You should establish a close relationship with your team’s visual designer and content designer. Things can get waterfally when you expect things to happen in order: designer designs designs, content designer provides copy, you implement. That doesn’t work. Constant feedback and interactions work much more efficiently.

You should make sure your designer provides multiple designs, or at least checks the various layouts you will implement for small screens, no JS, etc.

9. Don’t make too many assumptions on user behaviour

You are not the user. You can only make assumptions on how your site will be used by its intended audience. Often they’ll be wrong. If you’re not convinced, go to a user-testing session and you’ll understand. Listen to the user researcher in your team, they know more than you. Analytics also provides insight on site usage, but they don’t replace watching people use your service.

10. Be conservative in your choice of technology

(frameworks, build tools, languages)

There are many many possible technologies, tools or libraries you may be familiar with, or interested in trying out. Eg, SASS, Grunt, CoffeeScript, TypeScript, EcmaScript 6, Polymer, etc. Keep in mind that your code should still be maintainable long after you’ve left. You have to be confident that the technology you want to use is likely to still be around a few years into the future: whether devs will be familiar with it or will have heard of it, whether documentation will still exist, and new versions are backwards compatible, etc. If in doubt, ask the community. jQuery, Grunt and SASS are currently widely used across departments and are considered OK.

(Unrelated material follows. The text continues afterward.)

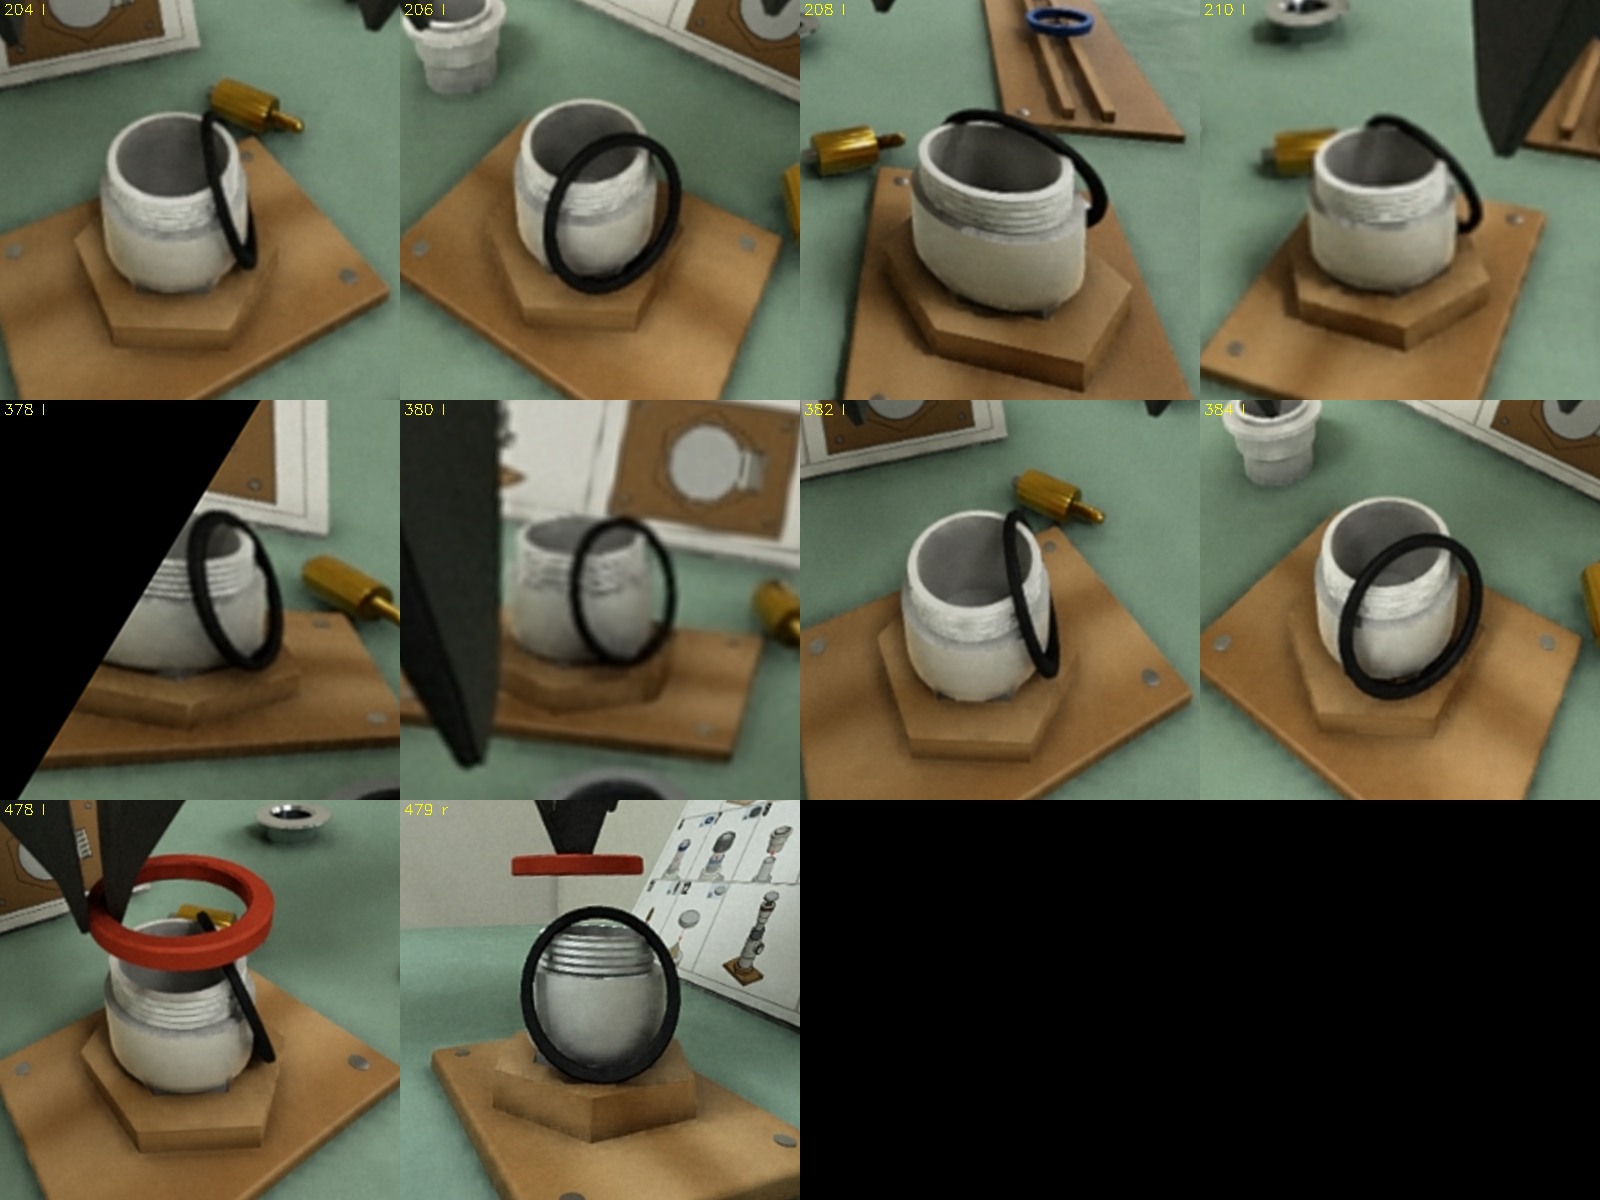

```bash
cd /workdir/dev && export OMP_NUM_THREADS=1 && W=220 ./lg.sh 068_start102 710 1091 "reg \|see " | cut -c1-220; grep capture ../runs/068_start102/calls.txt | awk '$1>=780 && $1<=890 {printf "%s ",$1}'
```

11. Beware of single-page apps

It’s very difficult to design single-page apps (SPAs) that are accessible, browser-independent, offer the benefit of progressive enhancement, and are search-engine friendly. That’s why they’re rare in Government. Before deciding to implement one you need to be absolutely sure that all your users will be able to use the service whatever their device. Most often SPAs will be implemented for internal services for which the lowest-common technology is somehow high enough to allow them.

12. Write unit tests

For fine-grained inputs-results tests of your JS functions, especially ones that don’t have side-effects like modifying the DOM (example from Send money to a prisoner). In general there won’t be much “pure” JS code in your app, so there won’t be many of these.

13. Write functional tests

ie, tests that replicate user journeys. Cover all possible journeys, not just the happy path. - There should be many of them and they should be run every code change. - They should be expressed in an easy-to-read form (Eg. Money to prisoners, Prison visits) - You should preferably use your back-end test harness (eg, rspec, unittest) so that all the application’s tests are in the same place. Most support browser-based tests using webdriver.

BDD (using cucumber or any other human-readable way to write tests) will only work if your team has the right workflow for it. Unless you have someone else (ideally your product manager) committed to writing the tests and checking that they pass, you’ll waste time writing code to translate your tests into code, instead of writing it directly.

Visual tests: automatically generating screenshots from a user journey script, and comparing with reference images. Ideal, but hard. You’ll have to regenerate your reference images every time the design changes, ideally from images supplied from your designer and not from your own implementation.

14. Use the right tools

When writing your code, you’ll be checking your results and debugging them in your favourite browser. Make sure you also check on the most common browsers. You may find that Firefox is best for debugging, but don’t forget to check Chrome and IE as often as possible. Use browsersync to try multiple browsers at once and use virtual machines for old browsers (eg. modern.ie)

15. Implement SEO and semantic markup

Apart from internal sites and ones that are on service.gov.uk (which should block web spiders), you should make your pages easy for robots to understand. Following the service standards gives you the basics of SEO, but sometimes is makes sense to do more, like using semantic markup so that search engines are able to find things like a court’s opening time, an address. Schema.org is currently gaining in popularity and is worth looking into.